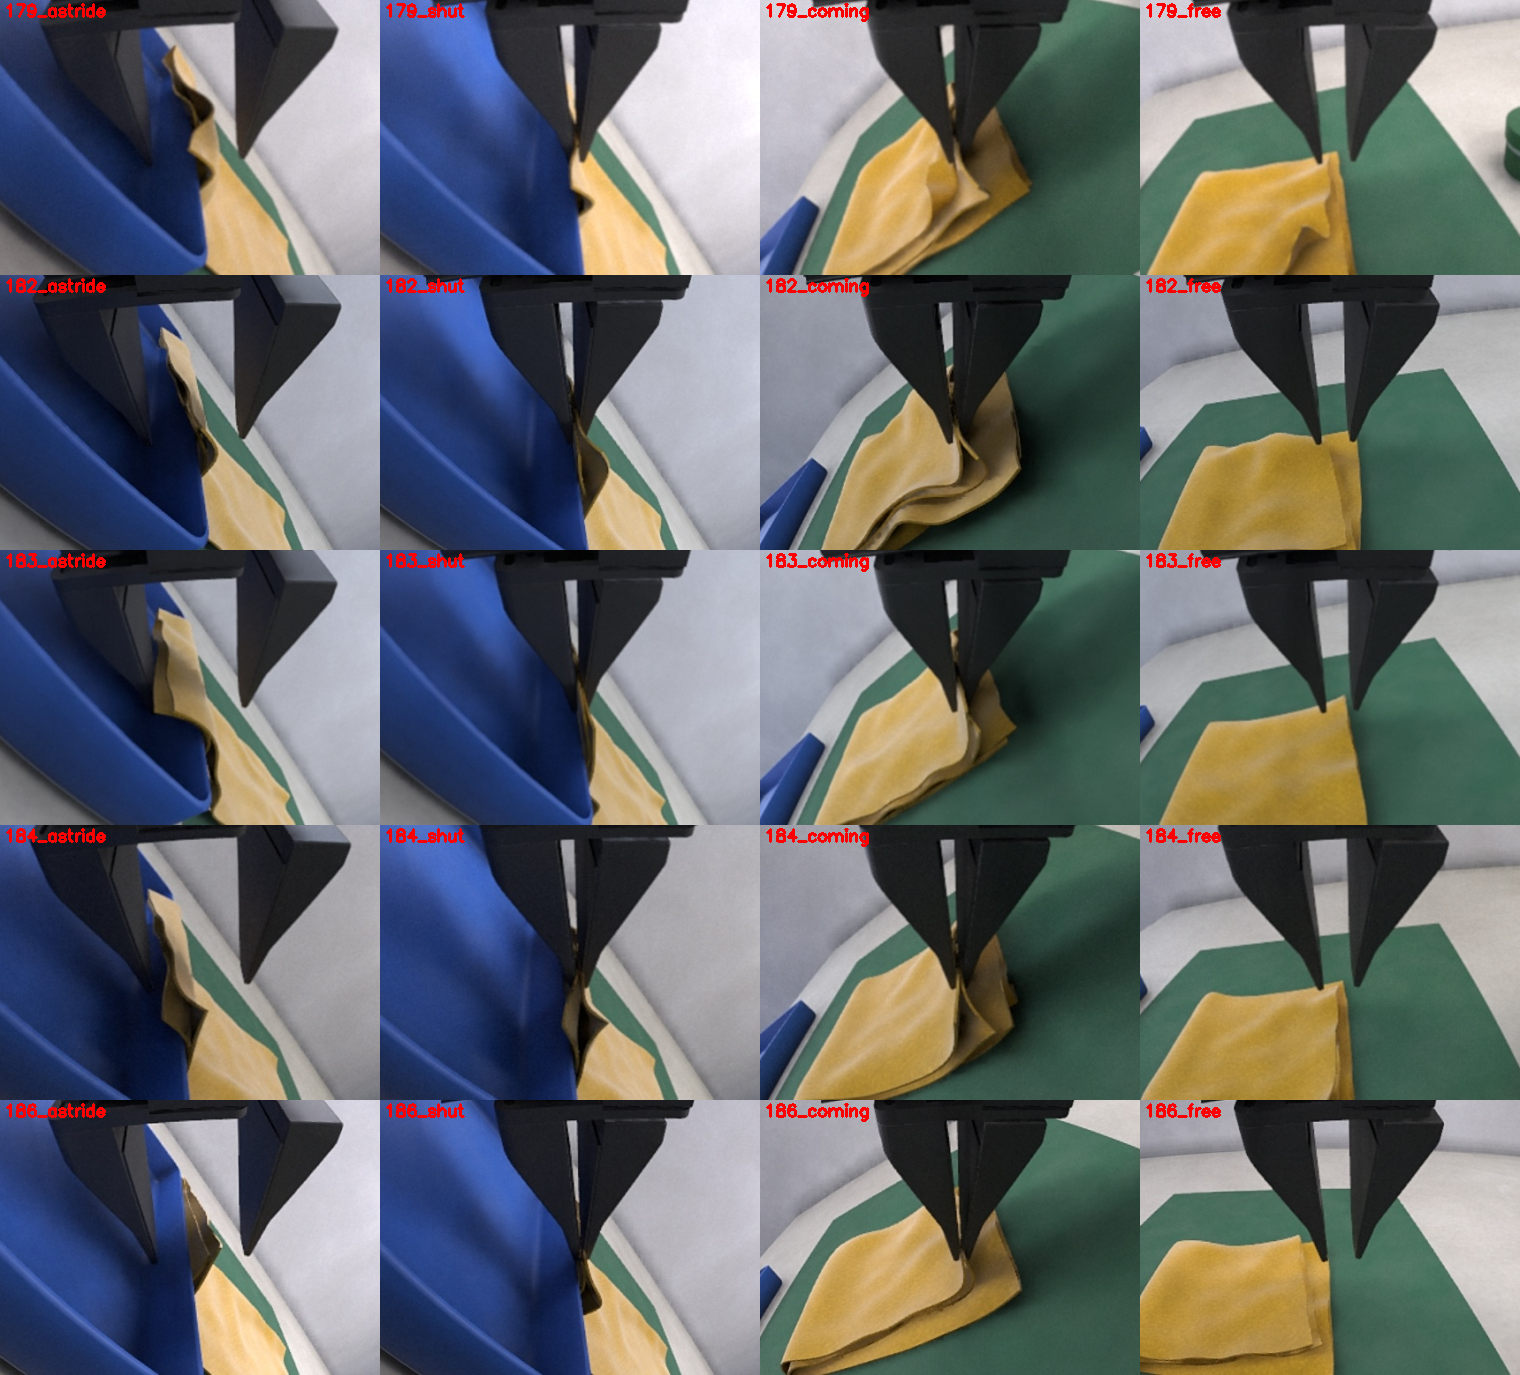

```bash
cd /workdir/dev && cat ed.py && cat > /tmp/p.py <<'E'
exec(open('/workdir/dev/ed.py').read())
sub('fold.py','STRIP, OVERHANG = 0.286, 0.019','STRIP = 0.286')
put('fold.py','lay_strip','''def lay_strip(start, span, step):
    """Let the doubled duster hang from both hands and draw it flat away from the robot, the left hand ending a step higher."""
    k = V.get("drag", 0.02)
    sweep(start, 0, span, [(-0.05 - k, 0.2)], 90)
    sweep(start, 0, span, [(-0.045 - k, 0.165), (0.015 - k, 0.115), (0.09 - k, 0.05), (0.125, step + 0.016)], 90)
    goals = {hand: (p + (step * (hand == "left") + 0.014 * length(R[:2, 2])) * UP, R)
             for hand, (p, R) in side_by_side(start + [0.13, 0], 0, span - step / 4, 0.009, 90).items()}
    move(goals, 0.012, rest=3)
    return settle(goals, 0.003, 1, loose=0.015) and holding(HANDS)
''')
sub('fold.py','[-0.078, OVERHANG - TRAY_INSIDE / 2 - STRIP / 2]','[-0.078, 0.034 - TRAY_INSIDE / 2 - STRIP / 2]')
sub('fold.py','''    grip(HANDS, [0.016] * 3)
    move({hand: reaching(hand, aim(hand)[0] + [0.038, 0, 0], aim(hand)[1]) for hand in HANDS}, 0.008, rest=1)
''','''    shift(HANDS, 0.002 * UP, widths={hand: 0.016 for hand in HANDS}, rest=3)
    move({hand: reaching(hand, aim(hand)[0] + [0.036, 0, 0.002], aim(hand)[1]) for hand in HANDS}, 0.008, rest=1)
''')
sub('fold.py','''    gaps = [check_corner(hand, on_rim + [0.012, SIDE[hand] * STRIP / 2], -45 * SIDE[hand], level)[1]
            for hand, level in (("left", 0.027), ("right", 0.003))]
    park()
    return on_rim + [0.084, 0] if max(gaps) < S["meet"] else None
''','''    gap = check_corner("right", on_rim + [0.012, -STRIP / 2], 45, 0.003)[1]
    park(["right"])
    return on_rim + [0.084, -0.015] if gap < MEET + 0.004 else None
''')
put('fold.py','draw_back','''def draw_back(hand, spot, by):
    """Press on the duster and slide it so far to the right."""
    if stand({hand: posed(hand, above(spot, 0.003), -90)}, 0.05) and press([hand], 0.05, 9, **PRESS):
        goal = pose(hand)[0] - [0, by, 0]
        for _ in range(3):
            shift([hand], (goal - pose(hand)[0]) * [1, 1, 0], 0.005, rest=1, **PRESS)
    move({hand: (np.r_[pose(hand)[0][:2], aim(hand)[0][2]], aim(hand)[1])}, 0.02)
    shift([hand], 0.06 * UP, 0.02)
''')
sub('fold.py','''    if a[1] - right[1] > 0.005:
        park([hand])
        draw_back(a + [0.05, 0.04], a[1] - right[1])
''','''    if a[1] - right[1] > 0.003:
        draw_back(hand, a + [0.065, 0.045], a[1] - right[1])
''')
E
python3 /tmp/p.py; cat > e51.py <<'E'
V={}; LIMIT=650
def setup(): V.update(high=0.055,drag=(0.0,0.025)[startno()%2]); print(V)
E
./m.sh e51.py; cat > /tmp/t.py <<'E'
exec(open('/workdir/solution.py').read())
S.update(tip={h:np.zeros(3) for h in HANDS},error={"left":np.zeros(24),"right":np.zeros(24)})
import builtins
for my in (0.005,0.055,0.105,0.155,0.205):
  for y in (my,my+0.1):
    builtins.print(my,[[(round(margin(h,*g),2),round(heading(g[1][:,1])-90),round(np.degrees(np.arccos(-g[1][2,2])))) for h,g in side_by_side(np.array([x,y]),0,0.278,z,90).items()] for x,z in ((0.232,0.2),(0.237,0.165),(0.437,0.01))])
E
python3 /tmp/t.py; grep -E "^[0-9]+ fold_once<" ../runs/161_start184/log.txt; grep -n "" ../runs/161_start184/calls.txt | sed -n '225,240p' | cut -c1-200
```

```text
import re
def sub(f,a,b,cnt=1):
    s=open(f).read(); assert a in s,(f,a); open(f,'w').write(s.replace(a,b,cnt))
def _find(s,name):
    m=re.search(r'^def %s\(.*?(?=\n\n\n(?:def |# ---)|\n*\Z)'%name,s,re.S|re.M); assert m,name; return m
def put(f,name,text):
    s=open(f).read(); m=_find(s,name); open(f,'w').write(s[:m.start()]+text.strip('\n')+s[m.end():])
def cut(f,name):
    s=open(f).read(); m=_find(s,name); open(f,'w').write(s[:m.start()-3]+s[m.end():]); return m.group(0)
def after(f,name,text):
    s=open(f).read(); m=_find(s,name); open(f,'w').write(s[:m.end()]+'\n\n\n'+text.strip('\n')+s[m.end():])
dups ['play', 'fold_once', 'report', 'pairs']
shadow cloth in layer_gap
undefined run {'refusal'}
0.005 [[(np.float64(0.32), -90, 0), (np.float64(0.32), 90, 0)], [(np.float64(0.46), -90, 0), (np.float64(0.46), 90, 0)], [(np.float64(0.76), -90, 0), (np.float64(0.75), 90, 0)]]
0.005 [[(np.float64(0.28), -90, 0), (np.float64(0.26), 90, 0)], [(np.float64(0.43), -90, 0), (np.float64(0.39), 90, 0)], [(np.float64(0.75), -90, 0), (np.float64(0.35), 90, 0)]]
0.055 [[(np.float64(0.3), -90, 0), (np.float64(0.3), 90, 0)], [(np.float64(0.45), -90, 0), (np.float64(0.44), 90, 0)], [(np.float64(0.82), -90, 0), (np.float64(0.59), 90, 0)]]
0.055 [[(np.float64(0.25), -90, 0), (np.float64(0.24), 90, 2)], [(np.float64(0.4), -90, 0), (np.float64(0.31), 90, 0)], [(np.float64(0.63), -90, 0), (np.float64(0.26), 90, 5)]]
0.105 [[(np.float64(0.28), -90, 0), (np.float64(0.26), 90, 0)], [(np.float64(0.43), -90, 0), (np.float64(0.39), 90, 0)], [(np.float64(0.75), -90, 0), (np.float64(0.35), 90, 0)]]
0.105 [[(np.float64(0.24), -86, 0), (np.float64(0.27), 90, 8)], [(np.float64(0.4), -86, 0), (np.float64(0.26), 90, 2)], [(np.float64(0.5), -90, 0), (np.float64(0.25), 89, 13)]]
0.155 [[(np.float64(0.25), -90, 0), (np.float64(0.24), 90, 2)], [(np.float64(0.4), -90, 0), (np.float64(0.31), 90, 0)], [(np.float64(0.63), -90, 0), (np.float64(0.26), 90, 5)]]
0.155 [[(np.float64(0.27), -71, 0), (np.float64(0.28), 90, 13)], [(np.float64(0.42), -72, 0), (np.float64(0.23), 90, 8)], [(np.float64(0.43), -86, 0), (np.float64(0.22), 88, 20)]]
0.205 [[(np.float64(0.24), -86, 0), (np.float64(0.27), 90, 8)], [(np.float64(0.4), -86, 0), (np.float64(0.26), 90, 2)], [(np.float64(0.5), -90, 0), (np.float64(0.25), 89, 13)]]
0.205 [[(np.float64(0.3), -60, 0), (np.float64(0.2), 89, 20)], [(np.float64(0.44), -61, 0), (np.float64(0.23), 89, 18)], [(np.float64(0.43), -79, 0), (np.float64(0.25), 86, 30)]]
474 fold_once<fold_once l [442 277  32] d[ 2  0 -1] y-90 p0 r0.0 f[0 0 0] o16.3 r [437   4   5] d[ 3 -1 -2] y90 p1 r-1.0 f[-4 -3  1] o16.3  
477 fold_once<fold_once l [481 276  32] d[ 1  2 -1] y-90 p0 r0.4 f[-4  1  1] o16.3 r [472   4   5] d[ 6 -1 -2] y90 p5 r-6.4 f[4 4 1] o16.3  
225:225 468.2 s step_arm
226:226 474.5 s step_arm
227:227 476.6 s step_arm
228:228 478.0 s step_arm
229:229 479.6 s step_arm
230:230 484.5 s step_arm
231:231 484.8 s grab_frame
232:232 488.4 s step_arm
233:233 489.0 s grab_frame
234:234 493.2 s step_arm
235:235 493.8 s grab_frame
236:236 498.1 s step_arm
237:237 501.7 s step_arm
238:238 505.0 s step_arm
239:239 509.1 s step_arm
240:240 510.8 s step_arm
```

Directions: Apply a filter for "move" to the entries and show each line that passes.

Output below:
    move(goals, 0.012, rest=3)
    move({hand: reaching(hand, aim(hand)[0] + [0.038, 0, 0], aim(hand)[1]) for hand in HANDS}, 0.008, rest=1)
    move({hand: reaching(hand, aim(hand)[0] + [0.036, 0, 0.002], aim(hand)[1]) for hand in HANDS}, 0.008, rest=1)
    move({hand: (np.r_[pose(hand)[0][:2], aim(hand)[0][2]], aim(hand)[1])}, 0.02)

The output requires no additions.